Rezk Types Skill

"In a Rezk type, isomorphisms are equivalent to identities — local univalence." — Emily Riehl & Michael Shulman

Overview

Rezk types are Segal types with an additional local univalence condition: categorical isomorphisms are equivalent to type-theoretic identities. This is the ∞-categorical analogue of the univalence axiom.

Core Definitions (Rzk)

#lang rzk-1

-- Isomorphism in a Segal type
#define is-iso (A : Segal) (x y : A) (f : hom A x y) : U
  := Σ (g : hom A y x), 
     (hom2 A x y x f g (id x)) × (hom2 A y x y g f (id y))

-- The type of isomorphisms
#define Iso (A : Segal) (x y : A) : U
  := Σ (f : hom A x y), is-iso A x y f

-- Identity-to-isomorphism map
#define id-to-iso (A : Segal) (x y : A) : (x = y) → Iso A x y
  := λ p. transport (λ z. Iso A x z) p (id x, refl-iso)

-- Rezk condition (local univalence)
#define is-rezk (A : Segal) : U
  := (x y : A) → is-equiv (id-to-iso A x y)

-- Rezk type (complete Segal space)
#define Rezk : U
  := Σ (A : Segal), is-rezk A

Chemputer Semantics

GF(3) Triad

segal-types (-1) ⊗ directed-interval (0) ⊗ rezk-types (+1) = 0 ✓

As a Generator (+1), rezk-types creates:

• Complete categorical structure
• Univalent foundations for chemistry
• Equilibrium-respecting species identification

The Local Univalence Principle

In a Rezk type:

(A ≅ B) ≃ (A = B)

Chemical interpretation: Two species at mutual equilibrium can be identified. The equilibrium constant K = 1 means "same species up to naming."

Lean4 Integration

import InfinityCosmos.ForMathlib.AlgebraicTopology.Quasicategory

-- Rezk completion functor
def RezkCompletion : SegalSpace → RezkSpace := sorry

-- Local univalence
theorem local_univalence (R : RezkSpace) (x y : R.X 0) :
    (x = y) ≃ Iso R x y := by
  exact R.rezk x y

Integration with Interaction Entropy

# Rezk completion for interaction sequences
module RezkCompletion
  # Two interaction sequences are "Rezk-equivalent" if
  # they produce the same observable effect
  
  def self.equivalent?(seq1, seq2)
    # Check if there's an isomorphism between outcomes
    # Isomorphism = both directions have GF(3) = 0
    forward_trit_sum = seq1.zip(seq2).map { |a, b| a.trit - b.trit }.sum
    backward_trit_sum = seq2.zip(seq1).map { |a, b| a.trit - b.trit }.sum
    
    (forward_trit_sum % 3 == 0) && (backward_trit_sum % 3 == 0)
  end
end

Key Theorems

1. Rezk completion exists: Every Segal type has a universal Rezk completion.

2. Functors preserve Rezk: A functor F : A → B between Rezk types preserves isomorphisms.

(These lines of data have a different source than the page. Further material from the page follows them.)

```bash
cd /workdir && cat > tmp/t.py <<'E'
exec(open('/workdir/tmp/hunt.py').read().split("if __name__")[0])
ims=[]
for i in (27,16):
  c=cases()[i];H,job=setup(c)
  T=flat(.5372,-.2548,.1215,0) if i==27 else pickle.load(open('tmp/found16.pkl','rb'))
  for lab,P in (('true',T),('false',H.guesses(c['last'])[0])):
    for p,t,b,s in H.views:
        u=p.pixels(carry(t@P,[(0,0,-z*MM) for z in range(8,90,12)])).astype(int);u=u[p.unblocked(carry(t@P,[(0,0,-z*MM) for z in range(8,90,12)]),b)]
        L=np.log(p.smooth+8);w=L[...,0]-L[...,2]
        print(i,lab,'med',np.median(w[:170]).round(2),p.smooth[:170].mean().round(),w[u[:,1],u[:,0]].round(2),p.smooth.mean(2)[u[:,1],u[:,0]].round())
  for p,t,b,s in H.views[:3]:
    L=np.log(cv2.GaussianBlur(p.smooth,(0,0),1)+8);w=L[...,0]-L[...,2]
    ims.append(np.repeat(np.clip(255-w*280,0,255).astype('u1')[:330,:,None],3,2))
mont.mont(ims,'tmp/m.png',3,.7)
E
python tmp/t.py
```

3. Adjoint is property: For a functor between Rezk types, having an adjoint is a mere proposition (at most one adjoint up to iso).

References

• Rezk, C. (2001). "A model for the homotopy theory of homotopy theory." Trans. AMS.
• Riehl, E. & Shulman, M. (2017). "A type theory for synthetic ∞-categories."
• sHoTT library

Scientific Skill Interleaving

This skill connects to the K-Dense-AI/claude-scientific-skills ecosystem:

Graph Theory

• networkx [○] via bicomodule
  • Universal graph hub

Bibliography References

• homotopy-theory: 29 citations in bib.duckdb

SDF Interleaving

This skill connects to Software Design for Flexibility (Hanson & Sussman, 2021):

Primary Chapter: 3. Variations on an Arithmetic Theme

Concepts: generic arithmetic, coercion, symbolic, numeric

GF(3) Balanced Triad

rezk-types (○) + SDF.Ch3 (○) + [balancer] (○) = 0

Skill Trit: 0 (ERGODIC - coordination)

Secondary Chapters

• Ch5: Evaluation

Connection Pattern

Generic arithmetic crosses type boundaries. This skill handles heterogeneous data.

Cat# Integration

This skill maps to Cat# = Comod(P) as a bicomodule in the equipment structure:

Trit: 0 (ERGODIC)
Home: Prof
Poly Op: ⊗
Kan Role: Adj
Color: #26D826

GF(3) Naturality

The skill participates in triads satisfying:

(-1) + (0) + (+1) ≡ 0 (mod 3)

This ensures compositional coherence in the Cat# equipment structure.